She closes her eyes and shudders. "Alec and I love adventure; I'm not afraid of a little rain, a little mud, wearing the same clothes for a couple of weeks. But taking my child to Africa—that was my horror. I didn't know whether I'd get through it emotionally."

But she did, triumphantly. The movie is lush and gorgeous, portraying an Africa so ravishing it's easy to understand why both Kuki Gallmann and, many years later, Basinger herself fell in love with it. Africa turned out to be one of the best experiences she's ever had.

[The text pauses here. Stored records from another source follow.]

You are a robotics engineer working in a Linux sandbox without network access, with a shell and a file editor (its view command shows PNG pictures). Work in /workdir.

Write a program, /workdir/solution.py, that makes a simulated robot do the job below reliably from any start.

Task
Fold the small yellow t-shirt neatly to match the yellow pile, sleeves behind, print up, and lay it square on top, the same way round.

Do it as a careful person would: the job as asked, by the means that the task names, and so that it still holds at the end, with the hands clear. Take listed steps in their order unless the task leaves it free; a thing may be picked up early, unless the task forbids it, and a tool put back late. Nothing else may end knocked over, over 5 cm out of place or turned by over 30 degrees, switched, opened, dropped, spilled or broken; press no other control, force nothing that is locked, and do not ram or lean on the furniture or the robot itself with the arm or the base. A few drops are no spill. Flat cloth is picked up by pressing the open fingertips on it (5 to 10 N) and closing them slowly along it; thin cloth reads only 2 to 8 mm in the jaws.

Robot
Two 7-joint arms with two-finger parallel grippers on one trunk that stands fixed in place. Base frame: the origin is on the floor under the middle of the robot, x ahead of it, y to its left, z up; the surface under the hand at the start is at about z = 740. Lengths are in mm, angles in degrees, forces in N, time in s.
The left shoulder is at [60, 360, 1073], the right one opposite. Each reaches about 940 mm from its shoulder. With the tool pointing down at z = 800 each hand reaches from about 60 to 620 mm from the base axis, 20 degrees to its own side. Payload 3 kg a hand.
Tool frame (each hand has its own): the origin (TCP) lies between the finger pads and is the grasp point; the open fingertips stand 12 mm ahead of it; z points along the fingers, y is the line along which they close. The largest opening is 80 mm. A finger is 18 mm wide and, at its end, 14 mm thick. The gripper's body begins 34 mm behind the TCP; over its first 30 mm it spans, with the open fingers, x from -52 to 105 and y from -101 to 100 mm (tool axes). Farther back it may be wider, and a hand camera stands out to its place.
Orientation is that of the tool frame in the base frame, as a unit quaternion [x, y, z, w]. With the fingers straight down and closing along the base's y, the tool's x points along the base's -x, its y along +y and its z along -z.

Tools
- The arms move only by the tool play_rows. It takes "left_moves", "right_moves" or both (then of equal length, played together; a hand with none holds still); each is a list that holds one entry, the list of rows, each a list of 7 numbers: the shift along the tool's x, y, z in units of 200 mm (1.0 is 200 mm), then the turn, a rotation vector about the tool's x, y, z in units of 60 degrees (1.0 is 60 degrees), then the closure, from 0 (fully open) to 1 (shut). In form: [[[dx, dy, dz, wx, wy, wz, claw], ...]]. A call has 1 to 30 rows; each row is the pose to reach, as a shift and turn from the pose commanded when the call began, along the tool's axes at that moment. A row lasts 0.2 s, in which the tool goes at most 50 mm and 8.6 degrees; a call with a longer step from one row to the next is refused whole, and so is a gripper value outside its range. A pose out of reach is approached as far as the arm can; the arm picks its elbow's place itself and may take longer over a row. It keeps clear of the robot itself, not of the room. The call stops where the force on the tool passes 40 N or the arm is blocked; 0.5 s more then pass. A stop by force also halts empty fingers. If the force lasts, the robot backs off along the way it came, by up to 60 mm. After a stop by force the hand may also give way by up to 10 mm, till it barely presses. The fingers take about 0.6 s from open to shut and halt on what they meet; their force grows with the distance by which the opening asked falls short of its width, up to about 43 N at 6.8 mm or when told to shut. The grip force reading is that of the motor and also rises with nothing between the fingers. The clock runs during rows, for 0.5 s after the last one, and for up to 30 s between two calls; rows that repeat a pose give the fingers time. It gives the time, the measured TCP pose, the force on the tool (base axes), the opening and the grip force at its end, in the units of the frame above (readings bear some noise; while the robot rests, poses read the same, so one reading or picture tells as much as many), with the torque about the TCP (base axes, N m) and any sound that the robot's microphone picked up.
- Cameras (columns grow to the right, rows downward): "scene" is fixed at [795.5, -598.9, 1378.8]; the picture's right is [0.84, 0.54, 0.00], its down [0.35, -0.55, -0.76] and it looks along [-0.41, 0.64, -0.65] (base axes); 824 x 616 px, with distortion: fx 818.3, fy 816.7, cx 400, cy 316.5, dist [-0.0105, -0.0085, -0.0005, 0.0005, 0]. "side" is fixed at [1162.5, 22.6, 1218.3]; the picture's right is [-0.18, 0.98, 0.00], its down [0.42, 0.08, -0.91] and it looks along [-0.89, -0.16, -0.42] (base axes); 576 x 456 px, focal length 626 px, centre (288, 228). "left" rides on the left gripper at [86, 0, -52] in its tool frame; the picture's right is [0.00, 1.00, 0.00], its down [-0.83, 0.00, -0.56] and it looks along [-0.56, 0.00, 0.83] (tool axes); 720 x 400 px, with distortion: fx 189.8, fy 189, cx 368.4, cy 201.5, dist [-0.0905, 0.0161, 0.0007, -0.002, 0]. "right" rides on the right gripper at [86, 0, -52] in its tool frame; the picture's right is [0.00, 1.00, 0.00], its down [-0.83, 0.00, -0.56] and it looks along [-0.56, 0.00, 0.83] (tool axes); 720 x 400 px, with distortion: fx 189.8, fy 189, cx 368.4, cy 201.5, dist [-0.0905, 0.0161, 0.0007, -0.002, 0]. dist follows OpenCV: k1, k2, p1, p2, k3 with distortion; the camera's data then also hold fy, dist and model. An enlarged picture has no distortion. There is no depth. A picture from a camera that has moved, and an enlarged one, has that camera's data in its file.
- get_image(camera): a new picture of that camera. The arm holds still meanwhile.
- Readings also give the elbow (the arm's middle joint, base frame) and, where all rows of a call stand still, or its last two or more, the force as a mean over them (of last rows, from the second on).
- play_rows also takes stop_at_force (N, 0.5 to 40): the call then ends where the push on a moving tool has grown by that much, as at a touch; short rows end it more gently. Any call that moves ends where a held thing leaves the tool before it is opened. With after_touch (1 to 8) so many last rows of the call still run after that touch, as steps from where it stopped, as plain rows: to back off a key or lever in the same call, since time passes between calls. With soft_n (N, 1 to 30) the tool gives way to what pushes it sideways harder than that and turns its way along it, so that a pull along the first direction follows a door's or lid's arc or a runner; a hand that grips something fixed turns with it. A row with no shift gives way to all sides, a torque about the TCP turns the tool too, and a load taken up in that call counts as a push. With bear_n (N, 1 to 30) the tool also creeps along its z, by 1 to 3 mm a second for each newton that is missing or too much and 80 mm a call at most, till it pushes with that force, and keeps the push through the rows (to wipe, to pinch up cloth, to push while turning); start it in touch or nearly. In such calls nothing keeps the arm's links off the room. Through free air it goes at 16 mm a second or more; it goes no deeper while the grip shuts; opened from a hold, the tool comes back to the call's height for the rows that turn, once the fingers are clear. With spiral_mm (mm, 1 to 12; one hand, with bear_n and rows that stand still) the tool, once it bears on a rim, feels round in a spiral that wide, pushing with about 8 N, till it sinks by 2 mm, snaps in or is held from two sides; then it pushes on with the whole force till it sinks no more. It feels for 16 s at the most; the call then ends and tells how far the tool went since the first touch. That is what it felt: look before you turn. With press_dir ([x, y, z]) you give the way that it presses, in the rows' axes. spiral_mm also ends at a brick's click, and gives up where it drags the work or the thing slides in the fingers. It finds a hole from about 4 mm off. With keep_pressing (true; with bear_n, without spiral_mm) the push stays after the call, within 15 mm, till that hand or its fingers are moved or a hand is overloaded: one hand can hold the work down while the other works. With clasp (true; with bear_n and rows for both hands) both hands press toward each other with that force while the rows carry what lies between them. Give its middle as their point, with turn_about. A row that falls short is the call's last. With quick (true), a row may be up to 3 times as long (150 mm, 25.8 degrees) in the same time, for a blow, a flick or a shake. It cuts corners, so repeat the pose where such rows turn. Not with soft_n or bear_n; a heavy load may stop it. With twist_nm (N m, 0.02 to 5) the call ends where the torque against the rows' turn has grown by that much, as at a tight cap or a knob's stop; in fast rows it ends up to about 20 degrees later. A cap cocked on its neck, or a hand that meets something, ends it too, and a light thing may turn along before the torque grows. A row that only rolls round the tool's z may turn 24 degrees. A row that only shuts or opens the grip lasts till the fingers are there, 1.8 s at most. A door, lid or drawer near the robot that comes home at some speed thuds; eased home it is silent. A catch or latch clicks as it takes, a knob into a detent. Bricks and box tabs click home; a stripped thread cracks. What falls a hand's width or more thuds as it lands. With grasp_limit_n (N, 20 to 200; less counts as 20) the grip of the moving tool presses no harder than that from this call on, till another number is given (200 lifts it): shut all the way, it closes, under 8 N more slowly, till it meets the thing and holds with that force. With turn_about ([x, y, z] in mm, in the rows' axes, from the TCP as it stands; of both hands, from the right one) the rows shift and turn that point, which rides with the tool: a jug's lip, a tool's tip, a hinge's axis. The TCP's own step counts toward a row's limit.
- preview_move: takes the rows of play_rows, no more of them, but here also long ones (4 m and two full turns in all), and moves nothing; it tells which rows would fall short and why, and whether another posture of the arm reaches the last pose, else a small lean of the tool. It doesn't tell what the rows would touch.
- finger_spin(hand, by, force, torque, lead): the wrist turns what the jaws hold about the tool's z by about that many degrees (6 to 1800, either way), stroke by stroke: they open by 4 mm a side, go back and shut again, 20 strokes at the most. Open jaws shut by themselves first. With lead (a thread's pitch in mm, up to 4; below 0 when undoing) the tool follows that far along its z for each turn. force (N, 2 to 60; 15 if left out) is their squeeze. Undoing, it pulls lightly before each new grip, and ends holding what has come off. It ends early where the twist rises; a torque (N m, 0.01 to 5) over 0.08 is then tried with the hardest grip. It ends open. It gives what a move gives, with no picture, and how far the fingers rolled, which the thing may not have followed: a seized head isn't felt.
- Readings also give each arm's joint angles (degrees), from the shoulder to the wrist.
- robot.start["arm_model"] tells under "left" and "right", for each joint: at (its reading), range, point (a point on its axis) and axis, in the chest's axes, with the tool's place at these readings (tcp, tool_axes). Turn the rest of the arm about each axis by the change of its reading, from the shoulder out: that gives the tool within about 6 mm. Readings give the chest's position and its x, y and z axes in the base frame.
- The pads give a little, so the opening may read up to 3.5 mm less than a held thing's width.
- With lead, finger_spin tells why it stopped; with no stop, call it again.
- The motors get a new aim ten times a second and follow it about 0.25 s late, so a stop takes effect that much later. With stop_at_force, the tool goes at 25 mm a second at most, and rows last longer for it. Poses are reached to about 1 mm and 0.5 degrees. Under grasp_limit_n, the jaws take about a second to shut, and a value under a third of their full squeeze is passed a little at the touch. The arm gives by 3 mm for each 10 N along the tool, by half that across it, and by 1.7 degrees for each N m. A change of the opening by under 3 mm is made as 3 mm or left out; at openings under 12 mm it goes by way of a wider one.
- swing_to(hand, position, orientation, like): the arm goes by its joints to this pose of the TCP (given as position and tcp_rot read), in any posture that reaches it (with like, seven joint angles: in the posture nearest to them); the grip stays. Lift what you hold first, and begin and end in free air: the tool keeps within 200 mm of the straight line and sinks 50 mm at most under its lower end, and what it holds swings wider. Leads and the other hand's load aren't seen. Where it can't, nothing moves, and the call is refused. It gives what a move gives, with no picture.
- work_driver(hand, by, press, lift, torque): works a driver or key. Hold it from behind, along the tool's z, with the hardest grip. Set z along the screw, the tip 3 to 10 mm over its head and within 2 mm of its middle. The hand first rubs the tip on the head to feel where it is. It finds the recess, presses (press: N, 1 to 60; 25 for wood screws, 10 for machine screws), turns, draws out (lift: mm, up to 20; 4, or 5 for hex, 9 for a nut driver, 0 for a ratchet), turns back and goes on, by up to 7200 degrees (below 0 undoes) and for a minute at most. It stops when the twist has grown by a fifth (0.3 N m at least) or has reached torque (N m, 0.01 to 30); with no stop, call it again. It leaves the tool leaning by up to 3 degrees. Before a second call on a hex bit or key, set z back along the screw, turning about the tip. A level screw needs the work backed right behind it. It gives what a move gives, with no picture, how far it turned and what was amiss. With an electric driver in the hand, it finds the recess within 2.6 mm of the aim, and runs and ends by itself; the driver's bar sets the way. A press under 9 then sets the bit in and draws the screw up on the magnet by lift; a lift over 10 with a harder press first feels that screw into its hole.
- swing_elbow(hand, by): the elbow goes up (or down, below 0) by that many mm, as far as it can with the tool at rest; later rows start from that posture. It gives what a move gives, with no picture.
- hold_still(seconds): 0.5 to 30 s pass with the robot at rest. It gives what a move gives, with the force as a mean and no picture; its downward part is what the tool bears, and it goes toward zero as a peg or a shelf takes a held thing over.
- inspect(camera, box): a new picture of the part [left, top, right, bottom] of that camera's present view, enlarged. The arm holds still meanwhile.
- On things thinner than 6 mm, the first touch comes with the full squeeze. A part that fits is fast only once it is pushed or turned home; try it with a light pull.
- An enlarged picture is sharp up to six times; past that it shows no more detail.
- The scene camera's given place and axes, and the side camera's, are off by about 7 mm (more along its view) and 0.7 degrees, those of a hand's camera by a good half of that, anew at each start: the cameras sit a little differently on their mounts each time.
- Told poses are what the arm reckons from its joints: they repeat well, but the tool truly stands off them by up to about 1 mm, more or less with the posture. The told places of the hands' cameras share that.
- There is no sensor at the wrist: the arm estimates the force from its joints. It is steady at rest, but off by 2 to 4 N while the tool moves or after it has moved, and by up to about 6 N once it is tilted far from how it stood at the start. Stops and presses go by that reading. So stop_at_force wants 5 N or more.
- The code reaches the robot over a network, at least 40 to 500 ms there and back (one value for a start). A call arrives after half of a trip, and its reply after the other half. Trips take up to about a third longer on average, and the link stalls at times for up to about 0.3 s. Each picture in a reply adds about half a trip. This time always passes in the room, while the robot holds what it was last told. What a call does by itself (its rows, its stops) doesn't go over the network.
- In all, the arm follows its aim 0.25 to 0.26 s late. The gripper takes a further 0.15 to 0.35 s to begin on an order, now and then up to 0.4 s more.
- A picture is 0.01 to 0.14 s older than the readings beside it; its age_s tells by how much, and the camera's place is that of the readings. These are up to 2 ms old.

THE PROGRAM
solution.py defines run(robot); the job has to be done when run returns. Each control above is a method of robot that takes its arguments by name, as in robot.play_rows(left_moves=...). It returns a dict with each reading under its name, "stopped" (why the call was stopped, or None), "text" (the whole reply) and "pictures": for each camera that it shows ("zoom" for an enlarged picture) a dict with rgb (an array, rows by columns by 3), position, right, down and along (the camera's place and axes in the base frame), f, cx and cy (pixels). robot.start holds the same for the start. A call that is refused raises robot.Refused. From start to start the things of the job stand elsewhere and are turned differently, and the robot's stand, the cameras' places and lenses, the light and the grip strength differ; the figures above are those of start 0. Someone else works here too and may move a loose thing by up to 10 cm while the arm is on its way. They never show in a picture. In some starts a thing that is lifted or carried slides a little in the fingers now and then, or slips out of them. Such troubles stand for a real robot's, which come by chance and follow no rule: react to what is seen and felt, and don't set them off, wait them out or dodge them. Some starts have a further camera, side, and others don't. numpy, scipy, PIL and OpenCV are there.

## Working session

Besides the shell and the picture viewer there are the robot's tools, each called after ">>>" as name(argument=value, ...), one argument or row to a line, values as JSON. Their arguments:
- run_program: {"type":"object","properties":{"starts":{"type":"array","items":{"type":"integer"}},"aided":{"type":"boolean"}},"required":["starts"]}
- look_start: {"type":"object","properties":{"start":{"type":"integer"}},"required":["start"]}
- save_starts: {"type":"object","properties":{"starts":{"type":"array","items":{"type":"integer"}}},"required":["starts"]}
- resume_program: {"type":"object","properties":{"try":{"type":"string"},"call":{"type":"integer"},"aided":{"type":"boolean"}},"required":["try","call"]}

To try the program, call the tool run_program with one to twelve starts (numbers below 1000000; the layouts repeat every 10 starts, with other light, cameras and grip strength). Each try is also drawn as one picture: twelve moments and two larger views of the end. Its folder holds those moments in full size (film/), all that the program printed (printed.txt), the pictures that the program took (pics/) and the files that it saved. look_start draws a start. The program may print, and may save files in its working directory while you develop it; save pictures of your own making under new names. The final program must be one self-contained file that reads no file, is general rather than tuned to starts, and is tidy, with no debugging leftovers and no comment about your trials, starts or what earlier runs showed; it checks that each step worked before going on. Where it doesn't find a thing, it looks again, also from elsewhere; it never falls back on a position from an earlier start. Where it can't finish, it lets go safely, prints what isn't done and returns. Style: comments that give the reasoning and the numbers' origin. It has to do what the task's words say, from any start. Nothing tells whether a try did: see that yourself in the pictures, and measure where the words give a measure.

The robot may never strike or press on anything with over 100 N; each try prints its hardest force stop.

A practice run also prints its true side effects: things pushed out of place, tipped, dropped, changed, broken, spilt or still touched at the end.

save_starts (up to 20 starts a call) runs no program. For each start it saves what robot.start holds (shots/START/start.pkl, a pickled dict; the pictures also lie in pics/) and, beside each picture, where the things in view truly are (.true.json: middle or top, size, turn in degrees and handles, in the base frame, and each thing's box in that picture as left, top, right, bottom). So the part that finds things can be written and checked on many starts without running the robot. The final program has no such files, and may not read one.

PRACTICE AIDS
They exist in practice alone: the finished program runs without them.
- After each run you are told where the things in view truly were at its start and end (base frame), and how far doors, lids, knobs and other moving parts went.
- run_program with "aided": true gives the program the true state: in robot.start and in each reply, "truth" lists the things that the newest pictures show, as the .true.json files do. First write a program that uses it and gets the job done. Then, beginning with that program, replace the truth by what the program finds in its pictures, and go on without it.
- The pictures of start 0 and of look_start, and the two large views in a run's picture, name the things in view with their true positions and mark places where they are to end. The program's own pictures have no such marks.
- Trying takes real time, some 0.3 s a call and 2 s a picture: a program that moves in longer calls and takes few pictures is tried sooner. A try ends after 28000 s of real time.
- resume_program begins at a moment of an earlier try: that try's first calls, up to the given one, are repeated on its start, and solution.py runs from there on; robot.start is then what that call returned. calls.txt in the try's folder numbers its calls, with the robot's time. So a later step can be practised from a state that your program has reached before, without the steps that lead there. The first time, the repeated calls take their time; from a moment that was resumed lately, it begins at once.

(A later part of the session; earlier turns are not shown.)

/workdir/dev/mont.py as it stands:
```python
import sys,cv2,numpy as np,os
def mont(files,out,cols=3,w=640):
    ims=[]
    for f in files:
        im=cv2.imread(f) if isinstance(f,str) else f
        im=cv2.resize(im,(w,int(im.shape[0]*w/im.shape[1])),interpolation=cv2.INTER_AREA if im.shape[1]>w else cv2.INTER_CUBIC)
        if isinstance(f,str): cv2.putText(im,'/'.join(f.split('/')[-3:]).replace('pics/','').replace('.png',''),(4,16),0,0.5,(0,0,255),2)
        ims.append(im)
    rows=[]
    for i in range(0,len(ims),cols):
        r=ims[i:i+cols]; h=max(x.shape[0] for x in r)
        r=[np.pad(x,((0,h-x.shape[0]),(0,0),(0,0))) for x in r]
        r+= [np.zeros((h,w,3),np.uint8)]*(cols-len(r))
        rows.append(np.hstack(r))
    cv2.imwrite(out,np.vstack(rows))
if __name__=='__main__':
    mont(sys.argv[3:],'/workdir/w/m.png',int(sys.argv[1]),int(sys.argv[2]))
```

It's real life that's hard.


Last spring, on a brilliant June day, Basinger and I had lounged on the screened-in porch of her vast country house in Amagansett, discussing the perennial topic of where she should live. (We had been discussing it for six months already, but I hadn't yet figured out that this uncertainty was a permanent condition rather than a transitional problem.) The setting was idyllic. As sun-dappled shadows rippled across the emerald lawn, a balmy breeze rustled ceaselessly through the treetops, which sighed and tossed in constant motion. Thoroughbred horses grazed in the meadows around us, and just visible through the leaves was the gabled roof of the house where Marilyn Monroe and Arthur Miller retreated during their brief, tortured marriage. Suddenly, Basinger leapt to her feet, squealing and hyperventilating.

A deer had emerged from the bushes and was trotting calmly around the swimming pool. Basinger watched, transfixed, as the doe peered quizzically at us and then darted through an opening in the hedge. "Ohhhh!" She sank back into her wicker chair, her face suffused with bliss, and exhaled slowly. For a moment the only sound was the twittering of birds. "Maybe we can make it work here," she said. "I'm willing to give it a try."

"Kim is extremely uncomfortable in the spotlight," says director Curtis Hanson. "And she's mercurial. She's kind of like quicksilver."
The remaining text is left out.